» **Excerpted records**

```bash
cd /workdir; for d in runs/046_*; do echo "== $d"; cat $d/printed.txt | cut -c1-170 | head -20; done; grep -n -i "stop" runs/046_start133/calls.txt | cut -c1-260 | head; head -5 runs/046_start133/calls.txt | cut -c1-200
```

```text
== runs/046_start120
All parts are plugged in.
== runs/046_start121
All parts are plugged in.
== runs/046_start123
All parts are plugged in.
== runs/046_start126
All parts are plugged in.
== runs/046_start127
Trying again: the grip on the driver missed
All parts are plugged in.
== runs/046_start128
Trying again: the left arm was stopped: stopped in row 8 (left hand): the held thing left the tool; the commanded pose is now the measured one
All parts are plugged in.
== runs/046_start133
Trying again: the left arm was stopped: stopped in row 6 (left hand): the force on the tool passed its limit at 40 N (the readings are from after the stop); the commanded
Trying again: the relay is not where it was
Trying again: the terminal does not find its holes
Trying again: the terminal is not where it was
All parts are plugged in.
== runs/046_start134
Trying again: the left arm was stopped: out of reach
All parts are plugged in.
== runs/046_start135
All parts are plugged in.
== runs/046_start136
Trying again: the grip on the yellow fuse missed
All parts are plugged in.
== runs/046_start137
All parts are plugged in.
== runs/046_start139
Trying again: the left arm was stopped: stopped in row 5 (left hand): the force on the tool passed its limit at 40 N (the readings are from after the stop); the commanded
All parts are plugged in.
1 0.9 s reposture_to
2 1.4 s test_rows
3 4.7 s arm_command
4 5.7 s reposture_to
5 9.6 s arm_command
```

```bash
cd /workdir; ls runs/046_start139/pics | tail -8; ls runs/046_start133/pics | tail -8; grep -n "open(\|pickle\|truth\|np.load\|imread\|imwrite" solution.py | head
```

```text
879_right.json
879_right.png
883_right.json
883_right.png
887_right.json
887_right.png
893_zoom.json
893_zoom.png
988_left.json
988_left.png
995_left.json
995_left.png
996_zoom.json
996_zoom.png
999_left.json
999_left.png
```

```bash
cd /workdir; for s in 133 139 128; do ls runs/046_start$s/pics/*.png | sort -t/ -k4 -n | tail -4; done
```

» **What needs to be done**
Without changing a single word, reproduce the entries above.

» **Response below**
```bash
cd /workdir; for d in runs/046_*; do echo "== $d"; cat $d/printed.txt | cut -c1-170 | head -20; done; grep -n -i "stop" runs/046_start133/calls.txt | cut -c1-260 | head; head -5 runs/046_start133/calls.txt | cut -c1-200
```

```text
== runs/046_start120
All parts are plugged in.
== runs/046_start121
All parts are plugged in.
== runs/046_start123
All parts are plugged in.
== runs/046_start126
All parts are plugged in.
== runs/046_start127
Trying again: the grip on the driver missed
All parts are plugged in.
== runs/046_start128
Trying again: the left arm was stopped: stopped in row 8 (left hand): the held thing left the tool; the commanded pose is now the measured one
All parts are plugged in.
== runs/046_start133
Trying again: the left arm was stopped: stopped in row 6 (left hand): the force on the tool passed its limit at 40 N (the readings are from after the stop); the commanded
Trying again: the relay is not where it was
Trying again: the terminal does not find its holes
Trying again: the terminal is not where it was
All parts are plugged in.
== runs/046_start134
Trying again: the left arm was stopped: out of reach
All parts are plugged in.
== runs/046_start135
All parts are plugged in.
== runs/046_start136
Trying again: the grip on the yellow fuse missed
All parts are plugged in.
== runs/046_start137
All parts are plugged in.
== runs/046_start139
Trying again: the left arm was stopped: stopped in row 5 (left hand): the force on the tool passed its limit at 40 N (the readings are from after the stop); the commanded
All parts are plugged in.
1 0.9 s reposture_to
2 1.4 s test_rows
3 4.7 s arm_command
4 5.7 s reposture_to
5 9.6 s arm_command
```

```bash
cd /workdir; ls runs/046_start139/pics | tail -8; ls runs/046_start133/pics | tail -8; grep -n "open(\|pickle\|truth\|np.load\|imread\|imwrite" solution.py | head
```

```text
879_right.json
879_right.png
883_right.json
883_right.png
887_right.json
887_right.png
893_zoom.json
893_zoom.png
988_left.json
988_left.png
995_left.json
995_left.png
996_zoom.json
996_zoom.png
999_left.json
999_left.png
```

```bash
cd /workdir; for s in 133 139 128; do ls runs/046_start$s/pics/*.png | sort -t/ -k4 -n | tail -4; done
```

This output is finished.